“Ini ….” Angela menunjuk ke arah tempat ponsel Angkasa dipegang sebelum pemuda itu menyimpan dalam saku celana abunya. “Ah, iya! Ponsel lo retak gara-gara Garin tadi, ya?”
“Lo … ke sini?” Merasa kurang nyaman setelah Angela melihat perubahan wajahnya di UKS tadi, Angkasa menjadi canggung bertemu lagi di luar sekolah.
“Itu, anak-anak pada ngajakin cari camilan sebelum ke tempat Riana.” Kedikan dagu menyudut dari gadis berpipi tembam itu tertuju pada pojok produk perawatan tubuh yang tampak di tempat dia berdiri.
“Boleh duluan?” tegur ibu muda pembawa bayi di belakang mereka.

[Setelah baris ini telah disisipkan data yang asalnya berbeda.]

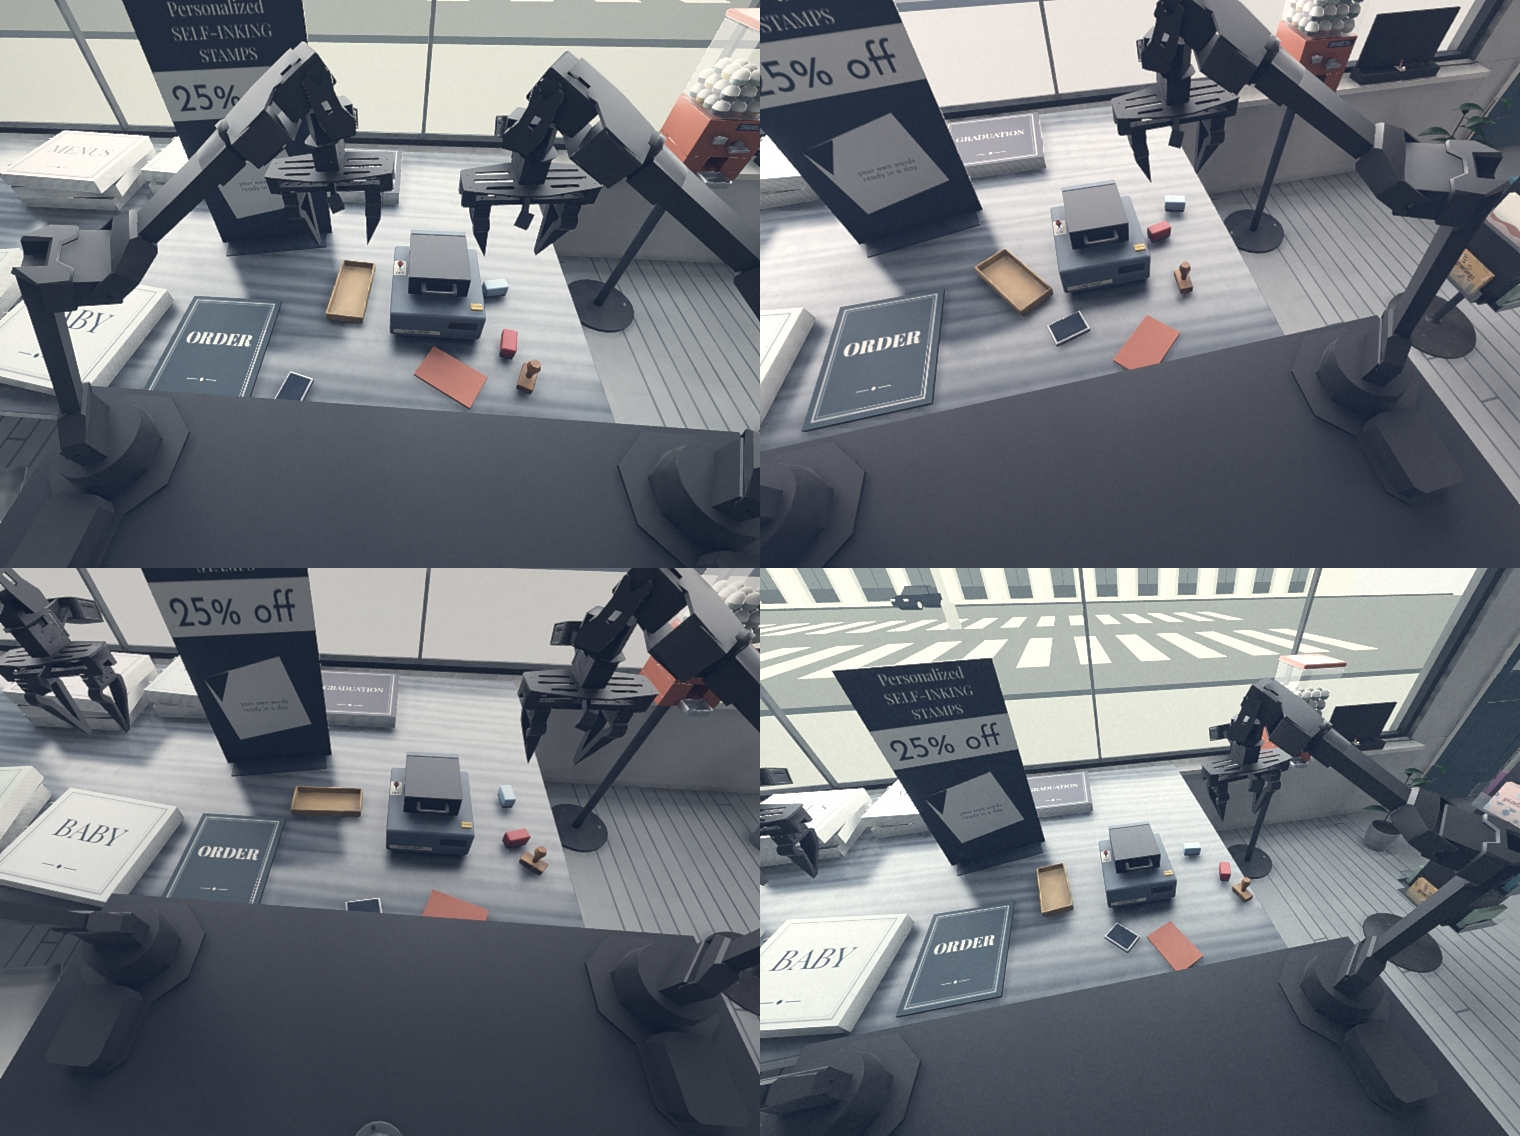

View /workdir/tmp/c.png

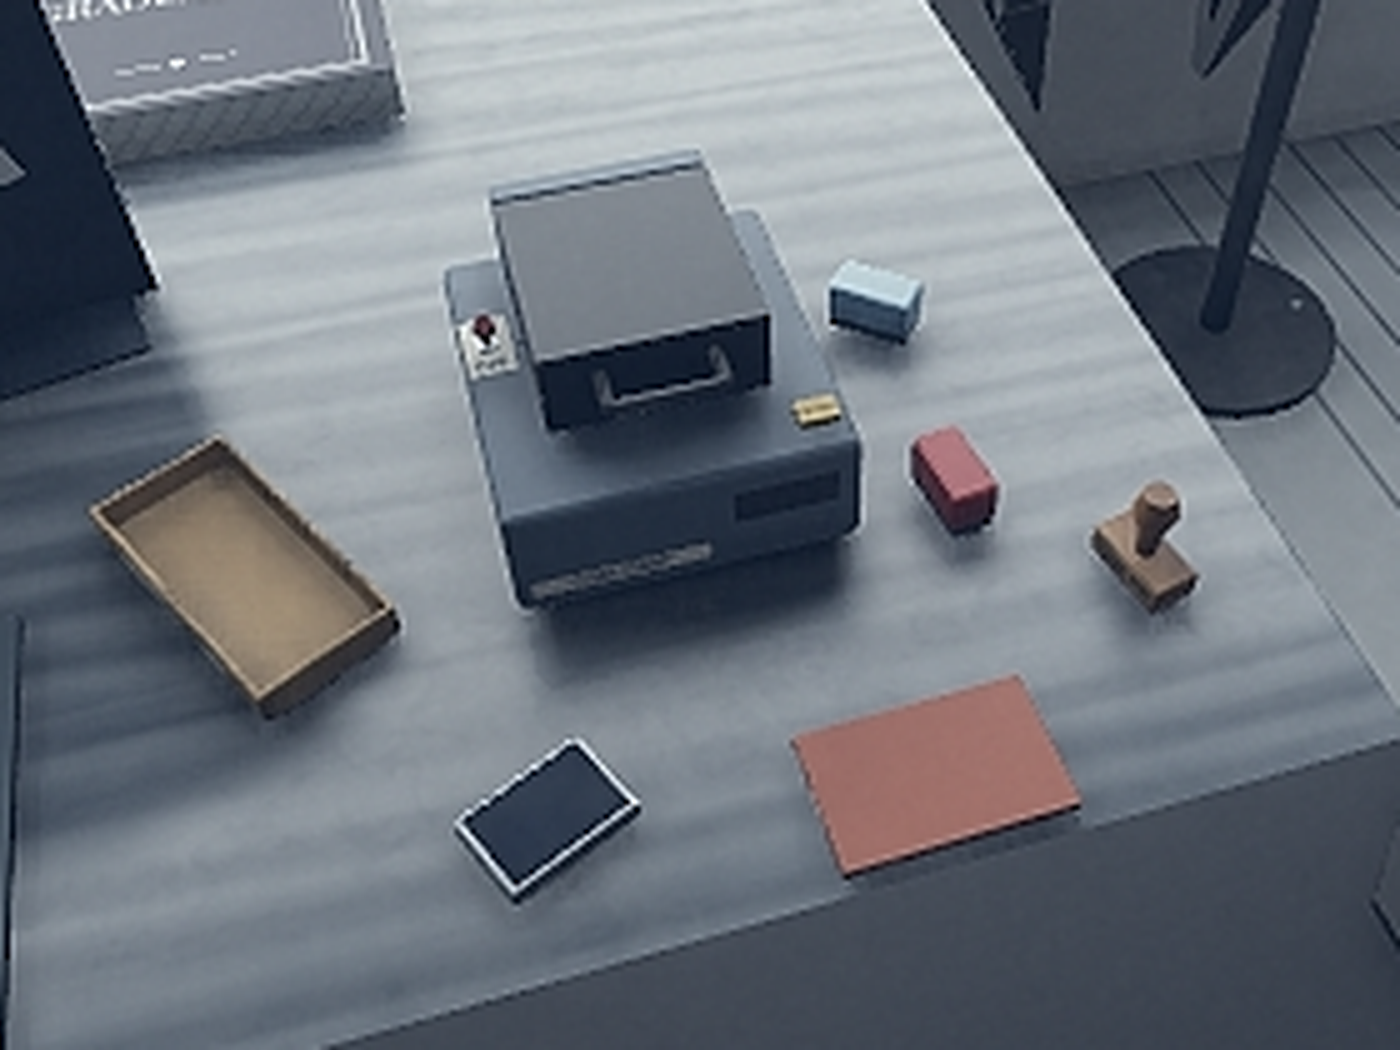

Refleks Angela dan Angkasa terkekeh sesaat ketika memberi kesempatan bagi si ibu. Ternyata mereka sama-sama menunggu antrean.
“Ma?” Angkasa melambaikan tangan lebih dulu setelah melihat wanita yang menghampiri mereka mendorong troli besar penuh keperluan rumah dan bahan makanan.
Angela sempat mengernyit, mengamati sosok wanita yang tampaknya terlalu muda untuk dipanggil 'ma'. Ya, tidak jauh berbeda dengan mamanya sendiri yang menikah di usia muda.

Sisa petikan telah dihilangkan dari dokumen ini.